In the early 1980s, Bernhard began working with Carol Williams, owner of Photography West Gallery in Carmel, California. Bernhard told Williams that she knew there would be a photography book after her death, but she hoped one could be published in her lifetime. Williams approached the New York Graphics Society, and several other photographic book publishers, but she was advised that "only Ansel Adams could sell black-and-white photography books." Bernhard and Williams decided to sell five limited-edition copies to raise the funds needed to publish a top-quality book of Ruth Bernhard in the nude. The later edition was produced by David Gray Gardner of Gardner Lithograph, (also the printer of the Adams books) and was called The Eternal Body. She won the 1986 Photography Book of the Year from Friends of Photography. This book was often credited by Ruth Bernhard as being of immeasurable help to her future career and public recognition of her. The Eternal Body was reprinted by Chronicle Books and later as a deluxe Centennial Limited Edition in celebration of Ruth Bernhard's centenary in October 2005. Carol Williams credited Ruth Bernhard with encouraging her to venture into book publishing, and he later published several other photographic monographs.

In the 1980s Bernhard also began working with Joe Folberg.
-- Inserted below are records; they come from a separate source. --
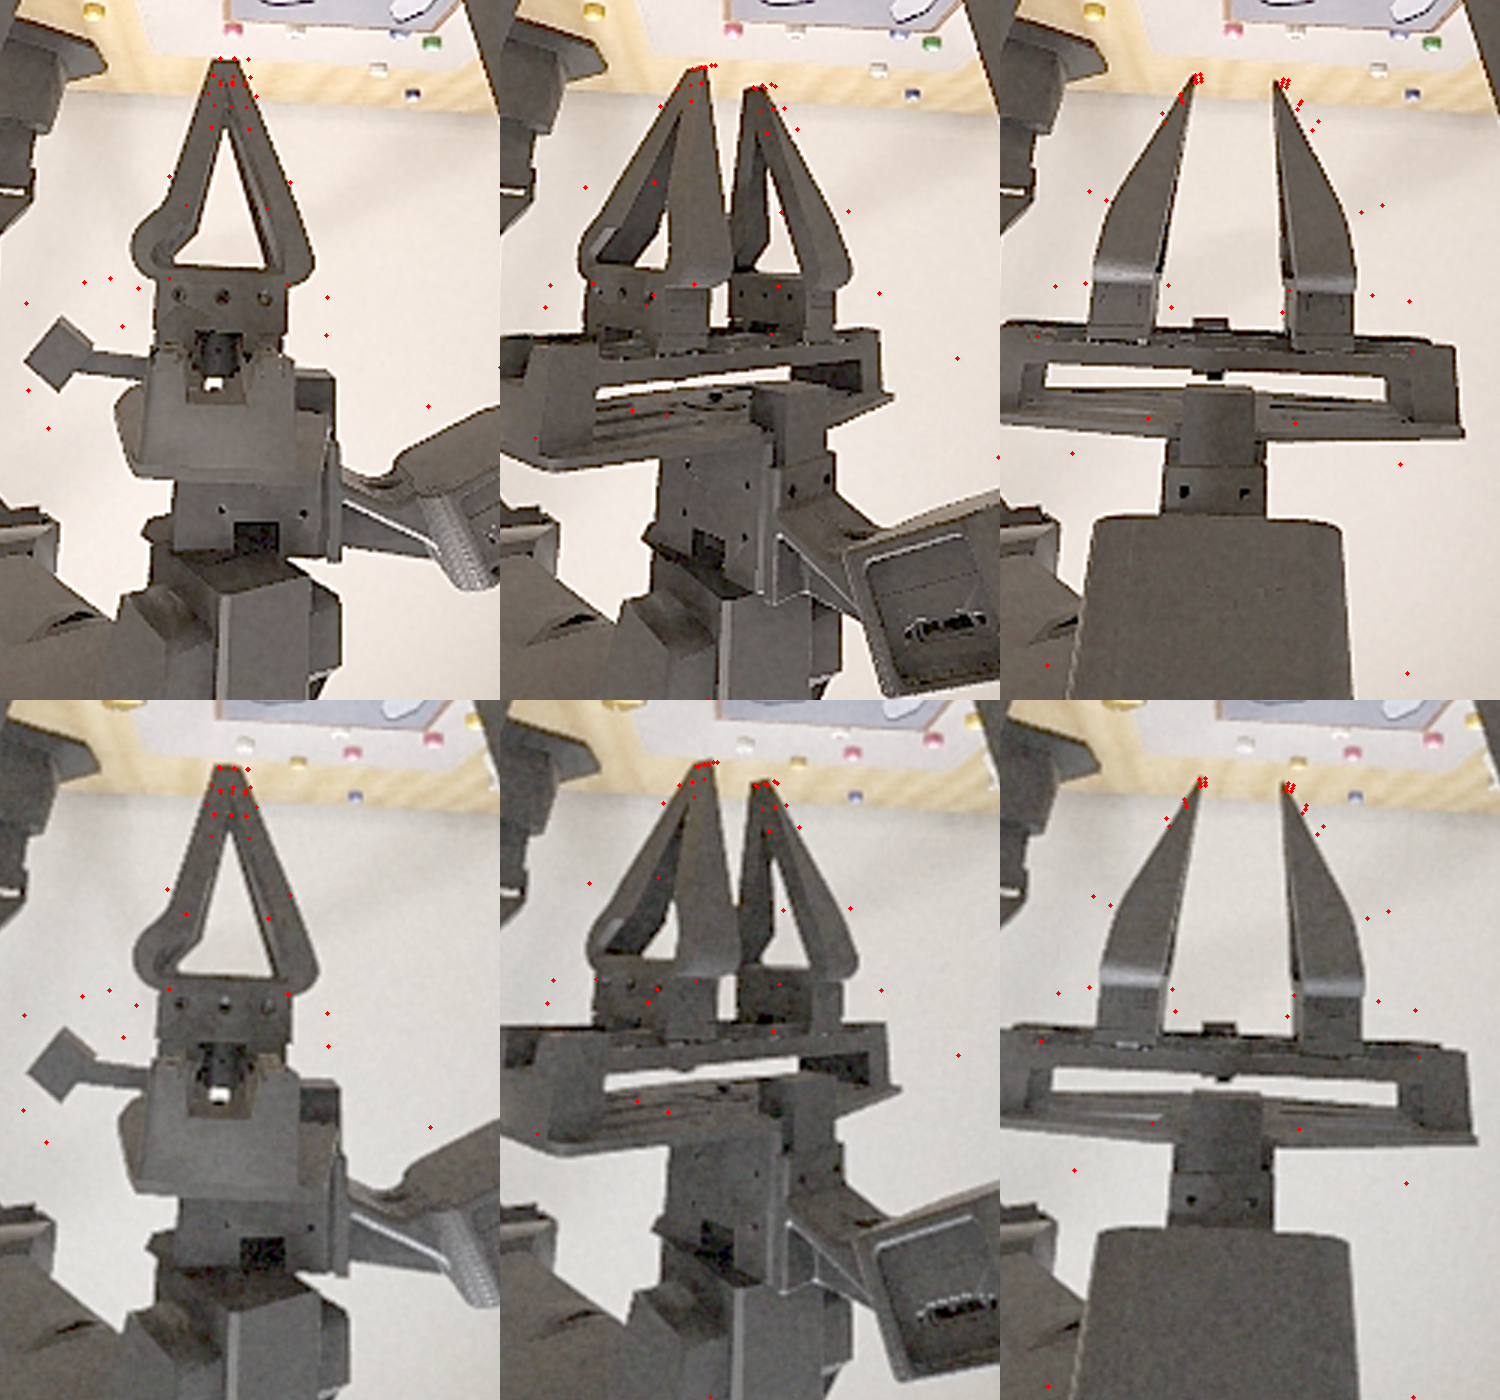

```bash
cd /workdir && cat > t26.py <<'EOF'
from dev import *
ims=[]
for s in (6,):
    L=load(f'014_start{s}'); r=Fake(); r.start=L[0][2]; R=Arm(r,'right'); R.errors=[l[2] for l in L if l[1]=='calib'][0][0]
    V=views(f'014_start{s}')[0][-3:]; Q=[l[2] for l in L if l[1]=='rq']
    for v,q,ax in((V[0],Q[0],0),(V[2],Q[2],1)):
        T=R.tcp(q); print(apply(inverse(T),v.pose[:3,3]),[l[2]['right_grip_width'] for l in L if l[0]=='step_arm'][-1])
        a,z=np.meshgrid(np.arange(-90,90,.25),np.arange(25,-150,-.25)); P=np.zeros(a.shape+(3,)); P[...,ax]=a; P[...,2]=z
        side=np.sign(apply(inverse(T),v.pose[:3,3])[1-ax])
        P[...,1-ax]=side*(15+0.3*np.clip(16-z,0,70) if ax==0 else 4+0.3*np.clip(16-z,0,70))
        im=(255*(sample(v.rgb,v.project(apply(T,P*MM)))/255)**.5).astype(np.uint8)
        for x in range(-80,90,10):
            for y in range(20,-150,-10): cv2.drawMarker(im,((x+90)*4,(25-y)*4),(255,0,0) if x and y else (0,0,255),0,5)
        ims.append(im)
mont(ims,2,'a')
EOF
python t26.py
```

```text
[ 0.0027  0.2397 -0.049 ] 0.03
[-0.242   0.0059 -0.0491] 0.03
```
Folberg purchased Vision Gallery from Douglas Elliott (who founded it in 1979) in San Francisco in 1982. Bernhard and Folberg worked together until Folberg's death. The gallery was split with Debra Heimerdinger taking over North American operations and Folberg's son, Neil, moving the "Gallery of Vision" to Jerusalem.

In 1967, Bernhard began a career as a teacher. This same year, Bernhard met United States Air Force Colonel Price Rice, an African-American man ten years her junior, and the two became lovers. They would remain together until her death in 1999. In his 90s, Bernhard collaborated with biographer Margaretta K. Mitchell on the book Ruth Bernhard, Between Art and Life, publicly revealing her many affairs with women and men throughout her life. his life.

In 1984 Ruth worked with filmmaker Robert Burrill on his autobiographical film Illuminations: Ruth Bernhard, Photographer. The film premiered in 1989 at the Kabuki Theater in San Francisco and on local PBS station KQED in 1991.

Bernhard was inducted into the Women's Art Caucus in 1981. Bernhard was hailed by Ansel Adams as "the greatest photographer of the nude."

Bernhard died in San Francisco at age 101.